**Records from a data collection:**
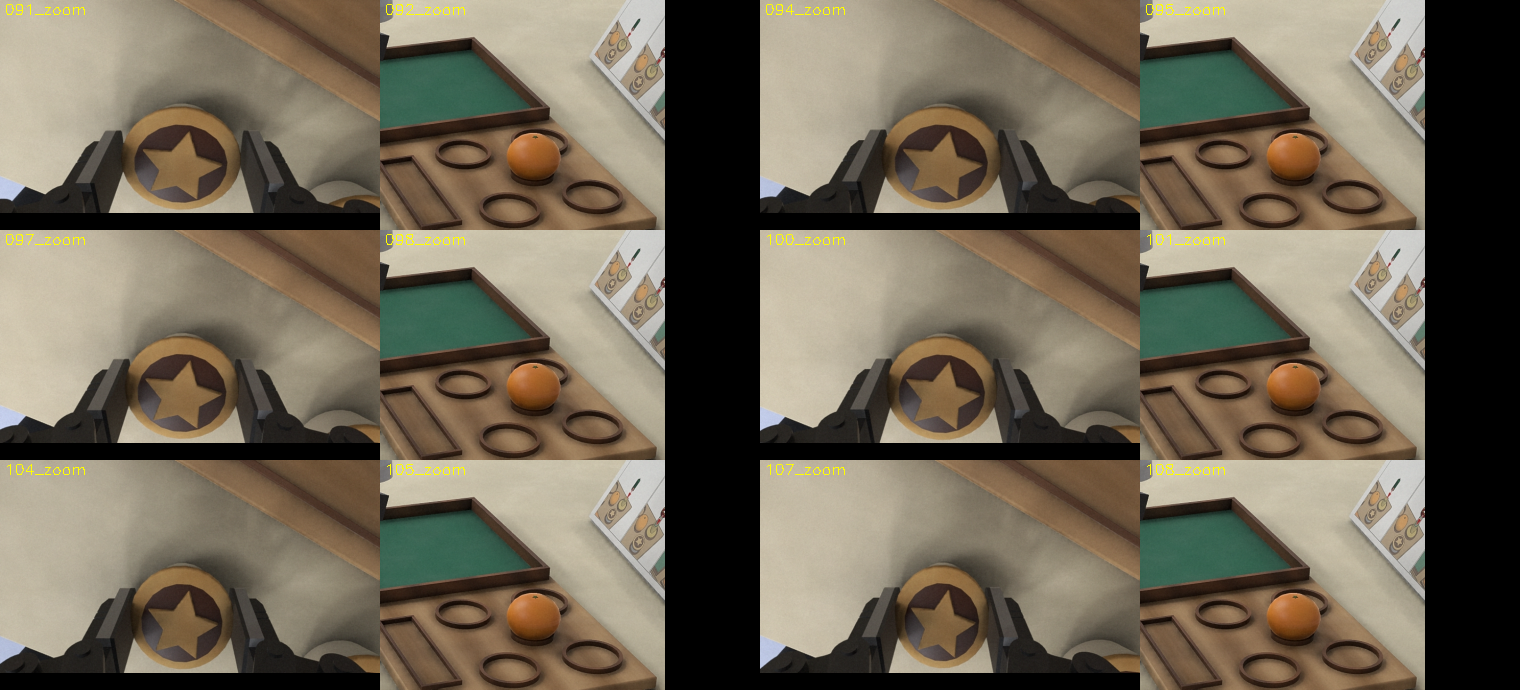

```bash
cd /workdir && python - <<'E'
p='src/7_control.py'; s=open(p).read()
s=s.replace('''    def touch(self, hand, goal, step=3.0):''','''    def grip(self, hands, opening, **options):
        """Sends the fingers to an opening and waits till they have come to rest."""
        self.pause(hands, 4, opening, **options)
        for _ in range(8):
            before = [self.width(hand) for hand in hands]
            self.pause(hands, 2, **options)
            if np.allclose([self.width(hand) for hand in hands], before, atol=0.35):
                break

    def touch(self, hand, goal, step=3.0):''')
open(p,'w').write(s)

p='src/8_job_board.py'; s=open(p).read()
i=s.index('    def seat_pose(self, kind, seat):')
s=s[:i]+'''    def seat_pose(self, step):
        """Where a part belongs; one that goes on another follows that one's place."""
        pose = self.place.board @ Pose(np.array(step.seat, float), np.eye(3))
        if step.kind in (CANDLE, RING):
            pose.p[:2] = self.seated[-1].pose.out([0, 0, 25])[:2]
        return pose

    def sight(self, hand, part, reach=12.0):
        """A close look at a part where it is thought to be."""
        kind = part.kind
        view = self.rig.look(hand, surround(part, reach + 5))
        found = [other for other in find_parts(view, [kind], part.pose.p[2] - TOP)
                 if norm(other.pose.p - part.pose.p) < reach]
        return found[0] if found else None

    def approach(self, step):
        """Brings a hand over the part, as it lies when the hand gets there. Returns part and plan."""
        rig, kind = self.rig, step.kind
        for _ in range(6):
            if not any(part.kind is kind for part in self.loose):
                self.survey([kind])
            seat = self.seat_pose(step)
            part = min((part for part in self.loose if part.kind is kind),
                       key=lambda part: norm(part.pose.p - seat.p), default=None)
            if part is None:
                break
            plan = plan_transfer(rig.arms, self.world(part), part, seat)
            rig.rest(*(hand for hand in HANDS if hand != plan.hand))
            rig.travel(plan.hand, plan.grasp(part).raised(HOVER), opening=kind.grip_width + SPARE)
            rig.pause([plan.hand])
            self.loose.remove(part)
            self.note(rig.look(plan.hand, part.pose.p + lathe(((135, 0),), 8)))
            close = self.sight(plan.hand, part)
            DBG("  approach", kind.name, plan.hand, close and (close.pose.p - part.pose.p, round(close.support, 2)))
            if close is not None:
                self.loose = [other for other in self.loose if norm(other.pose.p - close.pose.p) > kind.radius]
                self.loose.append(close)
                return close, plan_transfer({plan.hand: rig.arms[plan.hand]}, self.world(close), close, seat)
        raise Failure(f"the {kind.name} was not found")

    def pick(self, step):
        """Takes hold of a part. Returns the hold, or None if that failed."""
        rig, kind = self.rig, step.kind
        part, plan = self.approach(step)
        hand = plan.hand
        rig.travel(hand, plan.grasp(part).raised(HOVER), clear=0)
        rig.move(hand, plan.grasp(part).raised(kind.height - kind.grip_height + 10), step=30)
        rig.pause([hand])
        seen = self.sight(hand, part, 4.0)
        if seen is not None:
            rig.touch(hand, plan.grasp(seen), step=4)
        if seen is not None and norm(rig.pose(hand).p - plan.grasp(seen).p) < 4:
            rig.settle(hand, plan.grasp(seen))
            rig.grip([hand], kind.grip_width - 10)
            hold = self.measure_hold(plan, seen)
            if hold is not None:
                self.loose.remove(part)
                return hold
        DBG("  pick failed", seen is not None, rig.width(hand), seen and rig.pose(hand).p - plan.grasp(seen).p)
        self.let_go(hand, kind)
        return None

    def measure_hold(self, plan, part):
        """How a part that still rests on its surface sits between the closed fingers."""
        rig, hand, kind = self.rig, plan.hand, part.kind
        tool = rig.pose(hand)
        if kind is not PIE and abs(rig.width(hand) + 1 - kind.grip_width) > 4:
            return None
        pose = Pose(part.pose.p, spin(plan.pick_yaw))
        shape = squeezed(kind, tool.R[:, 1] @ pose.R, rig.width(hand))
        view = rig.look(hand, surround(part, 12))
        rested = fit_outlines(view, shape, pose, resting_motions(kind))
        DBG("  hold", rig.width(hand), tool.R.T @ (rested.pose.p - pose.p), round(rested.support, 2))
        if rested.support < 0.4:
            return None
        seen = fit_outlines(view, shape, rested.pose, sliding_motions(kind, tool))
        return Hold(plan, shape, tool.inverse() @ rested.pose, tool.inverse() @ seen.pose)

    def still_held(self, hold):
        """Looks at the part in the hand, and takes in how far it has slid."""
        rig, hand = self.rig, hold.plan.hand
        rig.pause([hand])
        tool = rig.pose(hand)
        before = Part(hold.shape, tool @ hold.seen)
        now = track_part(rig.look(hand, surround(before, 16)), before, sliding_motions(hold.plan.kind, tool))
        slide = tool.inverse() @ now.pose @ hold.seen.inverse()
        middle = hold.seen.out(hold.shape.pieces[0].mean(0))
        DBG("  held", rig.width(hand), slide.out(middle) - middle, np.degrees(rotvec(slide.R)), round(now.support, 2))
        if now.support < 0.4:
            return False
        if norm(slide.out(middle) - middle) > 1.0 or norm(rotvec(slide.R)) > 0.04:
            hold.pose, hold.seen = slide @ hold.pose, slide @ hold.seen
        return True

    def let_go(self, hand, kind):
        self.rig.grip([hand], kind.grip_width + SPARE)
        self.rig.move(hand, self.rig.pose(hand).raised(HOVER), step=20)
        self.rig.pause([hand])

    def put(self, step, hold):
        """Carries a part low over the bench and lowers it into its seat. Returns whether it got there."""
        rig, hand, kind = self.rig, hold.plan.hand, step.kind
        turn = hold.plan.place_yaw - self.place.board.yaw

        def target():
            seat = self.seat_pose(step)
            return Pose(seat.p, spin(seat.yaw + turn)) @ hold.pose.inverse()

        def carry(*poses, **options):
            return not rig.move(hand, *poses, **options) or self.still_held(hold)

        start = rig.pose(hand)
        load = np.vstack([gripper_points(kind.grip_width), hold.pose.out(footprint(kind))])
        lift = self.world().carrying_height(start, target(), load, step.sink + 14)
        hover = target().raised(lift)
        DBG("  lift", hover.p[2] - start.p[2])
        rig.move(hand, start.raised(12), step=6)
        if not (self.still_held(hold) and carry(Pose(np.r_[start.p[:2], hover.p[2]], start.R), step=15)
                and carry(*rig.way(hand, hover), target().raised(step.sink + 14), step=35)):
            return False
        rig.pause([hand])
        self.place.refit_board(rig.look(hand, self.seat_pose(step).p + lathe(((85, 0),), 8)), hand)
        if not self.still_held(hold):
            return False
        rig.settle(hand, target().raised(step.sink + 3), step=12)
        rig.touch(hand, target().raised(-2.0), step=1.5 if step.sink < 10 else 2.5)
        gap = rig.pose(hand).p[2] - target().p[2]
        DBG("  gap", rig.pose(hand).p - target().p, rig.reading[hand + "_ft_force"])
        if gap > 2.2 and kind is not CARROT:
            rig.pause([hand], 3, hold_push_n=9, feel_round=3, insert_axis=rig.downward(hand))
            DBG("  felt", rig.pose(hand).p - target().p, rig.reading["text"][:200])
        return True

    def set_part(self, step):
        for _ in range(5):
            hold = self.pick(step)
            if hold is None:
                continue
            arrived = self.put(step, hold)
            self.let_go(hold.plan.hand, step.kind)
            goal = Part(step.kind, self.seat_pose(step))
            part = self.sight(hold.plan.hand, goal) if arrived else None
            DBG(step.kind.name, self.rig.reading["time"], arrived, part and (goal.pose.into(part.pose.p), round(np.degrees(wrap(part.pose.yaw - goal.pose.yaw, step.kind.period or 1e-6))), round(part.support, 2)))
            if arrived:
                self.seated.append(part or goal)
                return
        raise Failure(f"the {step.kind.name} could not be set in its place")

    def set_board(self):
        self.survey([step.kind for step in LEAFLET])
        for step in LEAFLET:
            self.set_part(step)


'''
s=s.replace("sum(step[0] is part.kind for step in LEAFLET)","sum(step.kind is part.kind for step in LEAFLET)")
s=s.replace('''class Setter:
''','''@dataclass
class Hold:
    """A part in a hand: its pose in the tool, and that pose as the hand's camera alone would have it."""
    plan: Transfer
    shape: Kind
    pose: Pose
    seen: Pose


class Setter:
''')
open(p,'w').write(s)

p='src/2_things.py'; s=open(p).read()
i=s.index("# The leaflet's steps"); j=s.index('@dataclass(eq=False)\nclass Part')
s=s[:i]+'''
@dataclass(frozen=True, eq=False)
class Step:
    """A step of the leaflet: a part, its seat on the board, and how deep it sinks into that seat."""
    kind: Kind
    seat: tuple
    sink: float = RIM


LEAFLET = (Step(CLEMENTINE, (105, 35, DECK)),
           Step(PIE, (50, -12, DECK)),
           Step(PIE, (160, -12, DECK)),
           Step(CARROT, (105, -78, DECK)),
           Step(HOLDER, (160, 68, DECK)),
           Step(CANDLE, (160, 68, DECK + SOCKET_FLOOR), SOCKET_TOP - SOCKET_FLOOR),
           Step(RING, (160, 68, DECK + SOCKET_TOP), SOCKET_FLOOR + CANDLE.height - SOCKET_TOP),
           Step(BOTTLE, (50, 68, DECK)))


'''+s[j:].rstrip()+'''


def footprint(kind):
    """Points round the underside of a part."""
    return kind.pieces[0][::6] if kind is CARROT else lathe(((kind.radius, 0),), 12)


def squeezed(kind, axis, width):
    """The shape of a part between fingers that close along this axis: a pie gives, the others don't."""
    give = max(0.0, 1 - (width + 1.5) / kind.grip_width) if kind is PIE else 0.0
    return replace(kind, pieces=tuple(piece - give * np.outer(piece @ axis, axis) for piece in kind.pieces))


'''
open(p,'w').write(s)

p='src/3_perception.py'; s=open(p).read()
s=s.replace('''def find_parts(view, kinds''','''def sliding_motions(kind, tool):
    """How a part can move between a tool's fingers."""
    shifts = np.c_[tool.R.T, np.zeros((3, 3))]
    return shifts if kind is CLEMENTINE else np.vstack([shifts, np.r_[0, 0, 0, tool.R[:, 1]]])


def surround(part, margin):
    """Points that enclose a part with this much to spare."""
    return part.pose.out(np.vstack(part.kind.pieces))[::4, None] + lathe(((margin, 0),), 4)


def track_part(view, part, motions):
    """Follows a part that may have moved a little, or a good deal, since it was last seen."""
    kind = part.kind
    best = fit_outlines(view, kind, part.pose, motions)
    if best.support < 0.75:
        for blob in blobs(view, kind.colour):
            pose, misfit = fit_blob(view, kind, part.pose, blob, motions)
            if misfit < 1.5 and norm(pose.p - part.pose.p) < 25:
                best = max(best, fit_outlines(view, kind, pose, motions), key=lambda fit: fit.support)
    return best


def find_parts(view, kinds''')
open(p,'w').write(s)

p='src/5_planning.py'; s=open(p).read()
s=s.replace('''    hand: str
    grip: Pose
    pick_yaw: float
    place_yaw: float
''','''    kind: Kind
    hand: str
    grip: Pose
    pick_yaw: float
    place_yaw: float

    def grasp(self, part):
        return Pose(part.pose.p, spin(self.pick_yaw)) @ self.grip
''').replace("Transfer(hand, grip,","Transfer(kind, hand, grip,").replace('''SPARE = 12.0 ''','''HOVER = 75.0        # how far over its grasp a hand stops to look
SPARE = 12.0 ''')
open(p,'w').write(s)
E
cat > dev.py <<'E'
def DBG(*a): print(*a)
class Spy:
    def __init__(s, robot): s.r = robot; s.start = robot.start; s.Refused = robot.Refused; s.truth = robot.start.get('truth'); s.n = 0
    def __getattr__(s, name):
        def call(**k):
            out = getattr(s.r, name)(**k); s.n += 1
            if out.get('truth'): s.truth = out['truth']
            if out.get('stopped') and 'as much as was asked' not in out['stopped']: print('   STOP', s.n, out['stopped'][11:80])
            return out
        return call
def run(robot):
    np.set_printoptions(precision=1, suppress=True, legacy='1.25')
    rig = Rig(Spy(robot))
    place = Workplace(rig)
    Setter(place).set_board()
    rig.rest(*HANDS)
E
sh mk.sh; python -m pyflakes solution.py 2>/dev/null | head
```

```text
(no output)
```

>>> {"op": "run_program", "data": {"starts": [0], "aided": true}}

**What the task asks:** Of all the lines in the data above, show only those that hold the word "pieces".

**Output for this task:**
        middle = hold.seen.out(hold.shape.pieces[0].mean(0))
    return kind.pieces[0][::6] if kind is CARROT else lathe(((kind.radius, 0),), 12)
    return replace(kind, pieces=tuple(piece - give * np.outer(piece @ axis, axis) for piece in kind.pieces))
    return part.pose.out(np.vstack(part.kind.pieces))[::4, None] + lathe(((margin, 0),), 4)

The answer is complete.